Nick Hyman of Under The Radar gave it a 9/10. He noted that while the earlier Friday the 13th retrospective documentary His Name Was Jason "...was severely gutted by studio interference, this documentary is independently financed and allows the interview subjects to be more candid in their recollections". He offers "While the doc is mostly for fans only, the best material is about the creation of this iconic series on a budget. Independent studio New Line Cinema's rise is mostly because of Elm Street, and the stories from director/creator Wes Craven, New Line head Robert Shaye, and star Robert Englund about financial struggles and tight deadlines are frequently the most enlightening." and concludes, "If you're a fan of the original films, this labor of love is a must-see."

Neil Karassik of Eye Weekly noted that nearly everyone who was involved in the original projects were captured in interviews, opining that "all eight Freddy features plus one surreal syndicated series are explored with staggering depth that never gets tiresome", and also sharing that the "project often surpasses its own subject in terms of giddy inventiveness."

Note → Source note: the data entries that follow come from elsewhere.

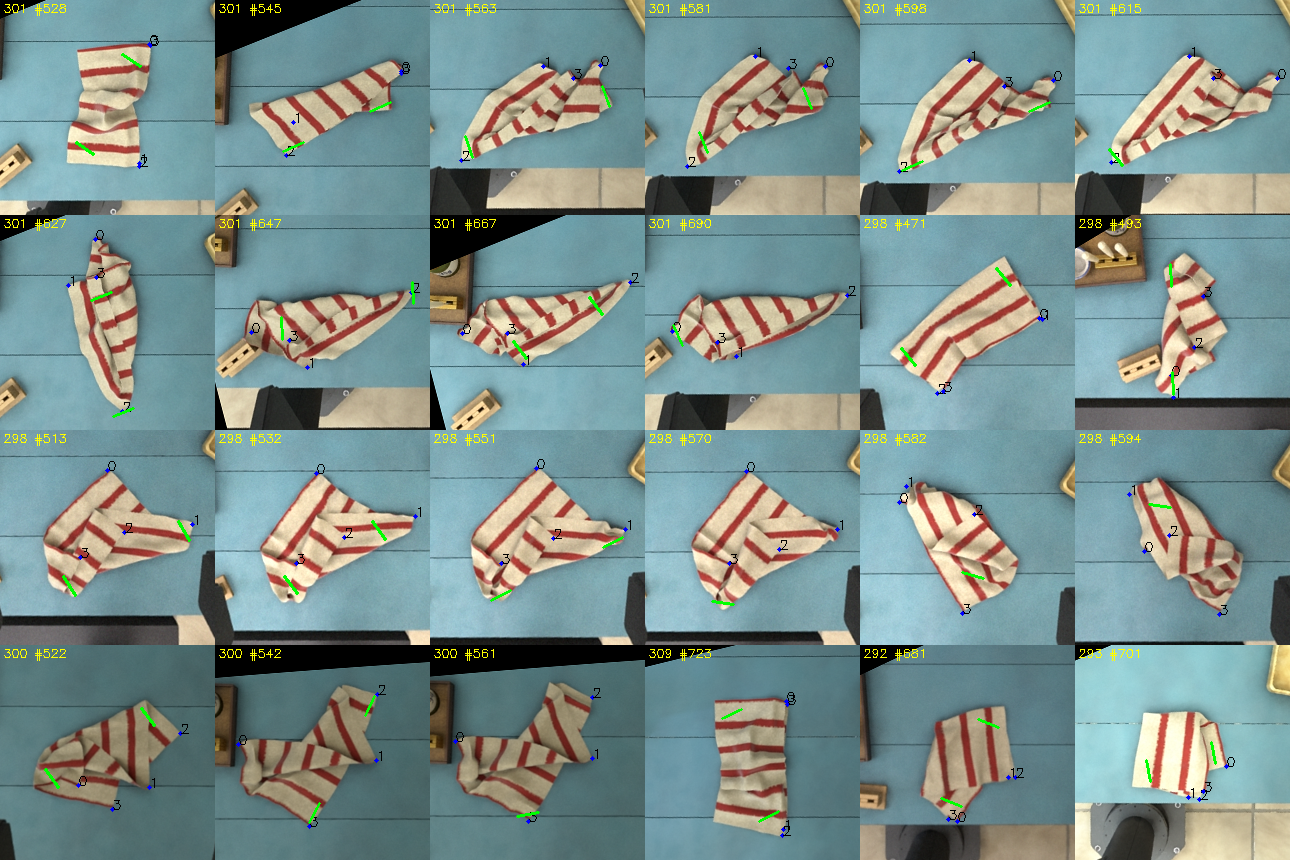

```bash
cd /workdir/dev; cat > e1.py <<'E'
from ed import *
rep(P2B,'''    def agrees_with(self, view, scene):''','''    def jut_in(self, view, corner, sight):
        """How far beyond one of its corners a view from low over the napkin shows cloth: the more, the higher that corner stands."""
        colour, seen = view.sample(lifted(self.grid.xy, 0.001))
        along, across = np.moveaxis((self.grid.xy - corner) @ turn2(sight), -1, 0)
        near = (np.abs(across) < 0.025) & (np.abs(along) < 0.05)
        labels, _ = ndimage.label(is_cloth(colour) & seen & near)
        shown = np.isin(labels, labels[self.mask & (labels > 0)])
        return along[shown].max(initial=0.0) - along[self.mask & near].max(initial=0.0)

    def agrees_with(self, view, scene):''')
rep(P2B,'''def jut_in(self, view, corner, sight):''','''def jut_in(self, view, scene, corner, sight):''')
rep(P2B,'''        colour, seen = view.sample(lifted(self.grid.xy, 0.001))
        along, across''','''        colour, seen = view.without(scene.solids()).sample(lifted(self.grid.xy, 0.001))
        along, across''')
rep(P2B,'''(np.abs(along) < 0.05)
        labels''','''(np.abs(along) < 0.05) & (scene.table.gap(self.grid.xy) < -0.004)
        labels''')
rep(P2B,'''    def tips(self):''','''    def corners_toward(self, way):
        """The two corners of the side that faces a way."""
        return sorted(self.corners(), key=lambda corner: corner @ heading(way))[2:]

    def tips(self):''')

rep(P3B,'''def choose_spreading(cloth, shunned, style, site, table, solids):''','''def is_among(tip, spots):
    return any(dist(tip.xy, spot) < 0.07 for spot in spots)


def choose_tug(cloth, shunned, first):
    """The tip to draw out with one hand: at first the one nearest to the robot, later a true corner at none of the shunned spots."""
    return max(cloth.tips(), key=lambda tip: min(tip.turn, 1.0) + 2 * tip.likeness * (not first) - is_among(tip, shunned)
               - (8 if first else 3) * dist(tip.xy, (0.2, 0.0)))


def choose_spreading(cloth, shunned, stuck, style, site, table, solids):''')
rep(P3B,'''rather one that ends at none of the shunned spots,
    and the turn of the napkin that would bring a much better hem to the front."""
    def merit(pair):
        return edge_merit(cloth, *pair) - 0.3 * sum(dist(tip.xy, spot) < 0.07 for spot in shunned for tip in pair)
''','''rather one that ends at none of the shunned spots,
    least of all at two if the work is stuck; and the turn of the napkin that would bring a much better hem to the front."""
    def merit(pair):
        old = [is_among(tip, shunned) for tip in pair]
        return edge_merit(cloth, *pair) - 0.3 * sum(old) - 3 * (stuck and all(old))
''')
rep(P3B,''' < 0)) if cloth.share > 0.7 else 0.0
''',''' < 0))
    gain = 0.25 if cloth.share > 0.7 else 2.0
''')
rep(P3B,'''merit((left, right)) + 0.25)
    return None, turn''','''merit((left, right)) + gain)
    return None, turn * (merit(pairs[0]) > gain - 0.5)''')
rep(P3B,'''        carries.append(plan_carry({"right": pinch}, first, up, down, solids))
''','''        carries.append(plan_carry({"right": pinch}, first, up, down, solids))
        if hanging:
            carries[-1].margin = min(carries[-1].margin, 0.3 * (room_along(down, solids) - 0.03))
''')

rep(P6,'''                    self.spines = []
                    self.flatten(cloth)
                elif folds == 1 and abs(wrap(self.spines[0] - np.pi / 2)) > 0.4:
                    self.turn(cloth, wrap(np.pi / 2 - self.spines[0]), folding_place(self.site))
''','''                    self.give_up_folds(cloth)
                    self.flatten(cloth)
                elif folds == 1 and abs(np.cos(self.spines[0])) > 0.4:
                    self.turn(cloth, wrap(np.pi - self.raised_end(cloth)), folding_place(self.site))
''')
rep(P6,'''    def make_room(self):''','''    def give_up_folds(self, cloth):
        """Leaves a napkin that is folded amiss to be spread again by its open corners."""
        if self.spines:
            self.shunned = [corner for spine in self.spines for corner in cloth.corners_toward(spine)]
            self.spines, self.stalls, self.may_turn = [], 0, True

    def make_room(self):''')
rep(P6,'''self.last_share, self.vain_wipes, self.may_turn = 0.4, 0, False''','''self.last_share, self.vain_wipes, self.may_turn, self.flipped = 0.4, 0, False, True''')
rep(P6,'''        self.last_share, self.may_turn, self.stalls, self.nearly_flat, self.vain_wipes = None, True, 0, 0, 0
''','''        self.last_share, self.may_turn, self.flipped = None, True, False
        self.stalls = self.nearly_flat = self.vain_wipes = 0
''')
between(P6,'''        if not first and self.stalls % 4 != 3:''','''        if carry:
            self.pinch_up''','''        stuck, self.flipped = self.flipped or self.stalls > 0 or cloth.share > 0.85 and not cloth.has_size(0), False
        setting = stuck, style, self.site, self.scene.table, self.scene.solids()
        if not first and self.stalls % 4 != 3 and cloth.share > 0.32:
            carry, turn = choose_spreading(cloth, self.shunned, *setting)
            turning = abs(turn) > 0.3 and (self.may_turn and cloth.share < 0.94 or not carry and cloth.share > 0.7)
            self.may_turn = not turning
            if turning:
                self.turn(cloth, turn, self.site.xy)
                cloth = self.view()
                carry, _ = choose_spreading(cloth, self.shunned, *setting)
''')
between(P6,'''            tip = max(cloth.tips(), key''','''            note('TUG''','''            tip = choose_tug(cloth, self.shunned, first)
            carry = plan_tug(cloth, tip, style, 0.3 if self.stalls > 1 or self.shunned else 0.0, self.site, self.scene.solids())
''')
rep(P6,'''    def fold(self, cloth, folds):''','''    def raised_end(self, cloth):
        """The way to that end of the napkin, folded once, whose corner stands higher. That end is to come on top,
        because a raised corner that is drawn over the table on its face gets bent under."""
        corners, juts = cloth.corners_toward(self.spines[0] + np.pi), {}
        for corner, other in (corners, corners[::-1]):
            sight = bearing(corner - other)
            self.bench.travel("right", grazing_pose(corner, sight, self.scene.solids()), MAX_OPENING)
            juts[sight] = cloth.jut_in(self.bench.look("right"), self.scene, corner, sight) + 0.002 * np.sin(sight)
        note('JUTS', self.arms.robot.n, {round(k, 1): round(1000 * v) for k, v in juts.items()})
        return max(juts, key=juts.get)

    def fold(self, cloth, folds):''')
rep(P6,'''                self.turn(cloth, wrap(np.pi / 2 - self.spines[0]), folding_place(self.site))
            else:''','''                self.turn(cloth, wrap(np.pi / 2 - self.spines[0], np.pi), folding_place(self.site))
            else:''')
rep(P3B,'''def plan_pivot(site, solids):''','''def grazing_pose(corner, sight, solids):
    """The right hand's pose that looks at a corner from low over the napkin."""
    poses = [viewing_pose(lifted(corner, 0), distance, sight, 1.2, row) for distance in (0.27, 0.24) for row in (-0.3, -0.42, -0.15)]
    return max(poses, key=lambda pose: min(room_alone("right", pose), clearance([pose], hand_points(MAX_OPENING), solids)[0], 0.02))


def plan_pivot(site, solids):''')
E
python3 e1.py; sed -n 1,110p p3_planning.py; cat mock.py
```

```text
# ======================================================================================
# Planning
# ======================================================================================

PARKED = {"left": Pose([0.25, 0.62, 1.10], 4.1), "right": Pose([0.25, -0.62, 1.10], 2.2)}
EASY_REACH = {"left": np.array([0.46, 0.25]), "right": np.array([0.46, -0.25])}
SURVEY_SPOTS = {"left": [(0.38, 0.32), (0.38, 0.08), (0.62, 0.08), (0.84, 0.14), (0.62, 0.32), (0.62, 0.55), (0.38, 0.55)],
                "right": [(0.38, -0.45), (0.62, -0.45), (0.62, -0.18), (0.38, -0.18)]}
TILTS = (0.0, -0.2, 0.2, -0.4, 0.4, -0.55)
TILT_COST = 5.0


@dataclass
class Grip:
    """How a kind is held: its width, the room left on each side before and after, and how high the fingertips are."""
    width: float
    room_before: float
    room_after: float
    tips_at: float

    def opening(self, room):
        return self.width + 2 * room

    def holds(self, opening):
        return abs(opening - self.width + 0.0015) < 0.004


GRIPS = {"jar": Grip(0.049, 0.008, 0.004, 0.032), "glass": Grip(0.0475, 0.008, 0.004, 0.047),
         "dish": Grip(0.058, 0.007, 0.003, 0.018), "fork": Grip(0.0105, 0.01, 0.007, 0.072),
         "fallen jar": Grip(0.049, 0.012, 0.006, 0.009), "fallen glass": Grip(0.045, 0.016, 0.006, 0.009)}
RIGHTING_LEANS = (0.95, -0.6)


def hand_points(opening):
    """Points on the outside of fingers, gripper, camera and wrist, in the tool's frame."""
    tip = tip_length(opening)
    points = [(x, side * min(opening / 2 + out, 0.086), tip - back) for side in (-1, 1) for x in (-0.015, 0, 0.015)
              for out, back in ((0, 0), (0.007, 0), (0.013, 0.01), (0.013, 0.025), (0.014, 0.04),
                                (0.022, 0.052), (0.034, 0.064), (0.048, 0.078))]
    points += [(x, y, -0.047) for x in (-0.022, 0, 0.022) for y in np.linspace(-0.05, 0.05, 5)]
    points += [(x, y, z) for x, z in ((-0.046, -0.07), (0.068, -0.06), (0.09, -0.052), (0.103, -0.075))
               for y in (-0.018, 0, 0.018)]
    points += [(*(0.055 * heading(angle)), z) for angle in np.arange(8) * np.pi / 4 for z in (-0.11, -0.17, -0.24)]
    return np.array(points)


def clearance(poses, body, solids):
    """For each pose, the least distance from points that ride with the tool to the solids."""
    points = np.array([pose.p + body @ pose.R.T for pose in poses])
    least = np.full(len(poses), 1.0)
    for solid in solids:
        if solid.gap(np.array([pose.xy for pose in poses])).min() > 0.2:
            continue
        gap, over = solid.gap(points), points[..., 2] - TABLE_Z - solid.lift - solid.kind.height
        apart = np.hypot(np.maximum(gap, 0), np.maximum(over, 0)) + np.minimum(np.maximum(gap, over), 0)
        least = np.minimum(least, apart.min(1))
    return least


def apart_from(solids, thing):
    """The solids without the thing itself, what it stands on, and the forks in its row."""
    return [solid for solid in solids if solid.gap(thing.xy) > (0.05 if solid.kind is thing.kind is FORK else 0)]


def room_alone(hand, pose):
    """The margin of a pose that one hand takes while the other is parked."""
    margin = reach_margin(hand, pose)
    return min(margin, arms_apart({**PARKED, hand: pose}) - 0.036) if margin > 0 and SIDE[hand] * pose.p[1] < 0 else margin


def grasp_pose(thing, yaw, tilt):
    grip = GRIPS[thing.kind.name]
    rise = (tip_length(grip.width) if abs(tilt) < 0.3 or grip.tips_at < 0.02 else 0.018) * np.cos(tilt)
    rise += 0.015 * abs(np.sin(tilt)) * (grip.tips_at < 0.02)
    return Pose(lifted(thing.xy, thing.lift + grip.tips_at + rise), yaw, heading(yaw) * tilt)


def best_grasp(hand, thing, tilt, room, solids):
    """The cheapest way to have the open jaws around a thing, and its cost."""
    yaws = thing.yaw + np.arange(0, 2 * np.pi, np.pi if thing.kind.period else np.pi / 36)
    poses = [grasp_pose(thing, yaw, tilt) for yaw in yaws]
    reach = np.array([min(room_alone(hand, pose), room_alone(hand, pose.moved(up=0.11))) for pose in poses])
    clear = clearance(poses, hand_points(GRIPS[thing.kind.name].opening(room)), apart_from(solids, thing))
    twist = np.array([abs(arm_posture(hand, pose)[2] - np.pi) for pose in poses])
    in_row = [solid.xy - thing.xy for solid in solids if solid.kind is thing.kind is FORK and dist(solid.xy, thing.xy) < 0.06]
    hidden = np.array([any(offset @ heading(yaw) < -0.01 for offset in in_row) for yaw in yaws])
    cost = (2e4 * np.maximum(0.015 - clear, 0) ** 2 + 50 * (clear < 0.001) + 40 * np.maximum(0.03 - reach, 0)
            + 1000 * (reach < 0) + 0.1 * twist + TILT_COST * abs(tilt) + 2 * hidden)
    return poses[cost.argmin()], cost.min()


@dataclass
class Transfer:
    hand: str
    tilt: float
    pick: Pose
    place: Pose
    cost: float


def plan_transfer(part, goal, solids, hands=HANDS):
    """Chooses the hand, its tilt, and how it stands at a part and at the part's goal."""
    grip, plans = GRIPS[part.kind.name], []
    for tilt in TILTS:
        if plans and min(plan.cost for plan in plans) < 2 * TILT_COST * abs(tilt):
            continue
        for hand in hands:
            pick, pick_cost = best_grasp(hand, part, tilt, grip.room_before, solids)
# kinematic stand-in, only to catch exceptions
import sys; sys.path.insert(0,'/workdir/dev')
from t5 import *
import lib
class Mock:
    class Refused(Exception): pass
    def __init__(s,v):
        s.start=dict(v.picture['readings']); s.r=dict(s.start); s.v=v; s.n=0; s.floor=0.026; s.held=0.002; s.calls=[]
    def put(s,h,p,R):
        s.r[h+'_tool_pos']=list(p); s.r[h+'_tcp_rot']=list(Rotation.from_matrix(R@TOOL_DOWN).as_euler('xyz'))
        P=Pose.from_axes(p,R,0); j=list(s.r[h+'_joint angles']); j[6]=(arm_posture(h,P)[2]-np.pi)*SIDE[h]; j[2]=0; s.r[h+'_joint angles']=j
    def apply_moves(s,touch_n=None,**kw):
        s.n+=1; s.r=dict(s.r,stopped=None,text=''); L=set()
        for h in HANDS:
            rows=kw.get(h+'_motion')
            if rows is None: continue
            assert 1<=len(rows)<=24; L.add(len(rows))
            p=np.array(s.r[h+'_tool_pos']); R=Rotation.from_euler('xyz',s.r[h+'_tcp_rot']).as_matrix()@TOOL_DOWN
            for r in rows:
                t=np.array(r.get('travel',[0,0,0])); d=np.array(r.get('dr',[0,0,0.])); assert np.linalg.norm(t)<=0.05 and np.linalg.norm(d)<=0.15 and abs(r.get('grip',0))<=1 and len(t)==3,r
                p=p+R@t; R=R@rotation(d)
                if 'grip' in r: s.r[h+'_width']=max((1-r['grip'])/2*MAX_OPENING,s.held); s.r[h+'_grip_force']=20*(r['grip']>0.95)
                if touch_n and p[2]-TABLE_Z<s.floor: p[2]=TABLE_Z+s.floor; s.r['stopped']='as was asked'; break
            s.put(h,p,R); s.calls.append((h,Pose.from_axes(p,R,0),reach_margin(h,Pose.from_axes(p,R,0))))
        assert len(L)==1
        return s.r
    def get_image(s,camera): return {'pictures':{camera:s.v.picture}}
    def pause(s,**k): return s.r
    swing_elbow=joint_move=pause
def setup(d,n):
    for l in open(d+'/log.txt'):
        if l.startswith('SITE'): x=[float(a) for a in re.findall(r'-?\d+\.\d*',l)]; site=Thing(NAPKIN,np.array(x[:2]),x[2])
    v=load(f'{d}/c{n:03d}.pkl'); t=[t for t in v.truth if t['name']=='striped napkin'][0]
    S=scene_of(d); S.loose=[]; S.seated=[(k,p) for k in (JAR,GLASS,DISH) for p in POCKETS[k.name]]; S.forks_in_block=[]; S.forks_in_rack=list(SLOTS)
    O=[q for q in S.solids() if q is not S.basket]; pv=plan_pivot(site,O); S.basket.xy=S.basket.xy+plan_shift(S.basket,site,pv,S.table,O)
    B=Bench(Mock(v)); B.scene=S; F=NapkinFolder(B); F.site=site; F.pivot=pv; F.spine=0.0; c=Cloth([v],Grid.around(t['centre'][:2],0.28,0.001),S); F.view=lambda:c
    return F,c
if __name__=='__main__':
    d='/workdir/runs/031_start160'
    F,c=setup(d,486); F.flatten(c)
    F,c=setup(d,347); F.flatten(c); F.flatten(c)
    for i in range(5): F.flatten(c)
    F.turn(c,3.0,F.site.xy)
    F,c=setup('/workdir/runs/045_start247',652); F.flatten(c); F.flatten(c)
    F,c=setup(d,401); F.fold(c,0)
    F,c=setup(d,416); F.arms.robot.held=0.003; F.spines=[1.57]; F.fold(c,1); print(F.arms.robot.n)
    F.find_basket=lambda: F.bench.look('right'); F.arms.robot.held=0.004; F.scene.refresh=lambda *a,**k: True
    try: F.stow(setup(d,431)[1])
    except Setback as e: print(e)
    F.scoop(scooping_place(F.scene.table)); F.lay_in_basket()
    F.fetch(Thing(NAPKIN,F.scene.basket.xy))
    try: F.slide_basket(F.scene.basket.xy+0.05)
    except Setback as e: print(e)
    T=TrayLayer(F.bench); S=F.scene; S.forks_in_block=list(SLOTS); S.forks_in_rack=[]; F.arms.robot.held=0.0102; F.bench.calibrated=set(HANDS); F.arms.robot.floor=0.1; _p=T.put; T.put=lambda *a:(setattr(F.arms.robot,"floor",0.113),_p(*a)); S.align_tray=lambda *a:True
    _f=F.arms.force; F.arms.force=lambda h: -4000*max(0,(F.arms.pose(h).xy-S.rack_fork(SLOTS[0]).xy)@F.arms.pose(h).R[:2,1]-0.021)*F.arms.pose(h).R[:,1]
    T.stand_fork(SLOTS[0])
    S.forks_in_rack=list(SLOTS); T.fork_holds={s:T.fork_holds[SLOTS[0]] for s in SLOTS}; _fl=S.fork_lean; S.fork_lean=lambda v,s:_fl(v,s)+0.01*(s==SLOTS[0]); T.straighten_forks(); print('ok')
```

Cameron McGaughy of DVD Talk stated, "Our long journey comes to an end with a beautiful closing where all of the big names share their sense of pride on the projects--a love you can see and feel through every minute of these wonderful four hours. Whether it's Langenkamp sharing Craven's importance in her life or Craven expressing awe that his little film became such an influence and part of pop culture, it's a fitting finish. And no moment is more moving than watching Shaye's eyes tear up as thoughts both painful (his ouster from the company he created) and joyous cross in his mind as he thanks the fans for the incredible journey."

==Awards==
The film won in the "Best Direct-to-Video Title" and "Best in Show" categories at Home Media Magazines 2010 Reaper Awards, a yearly DVD show held at the Roosevelt Hotel in Hollywood, CA.

The film was also the recipient of the 2010 Saturn Award for Best DVD Release of the Year.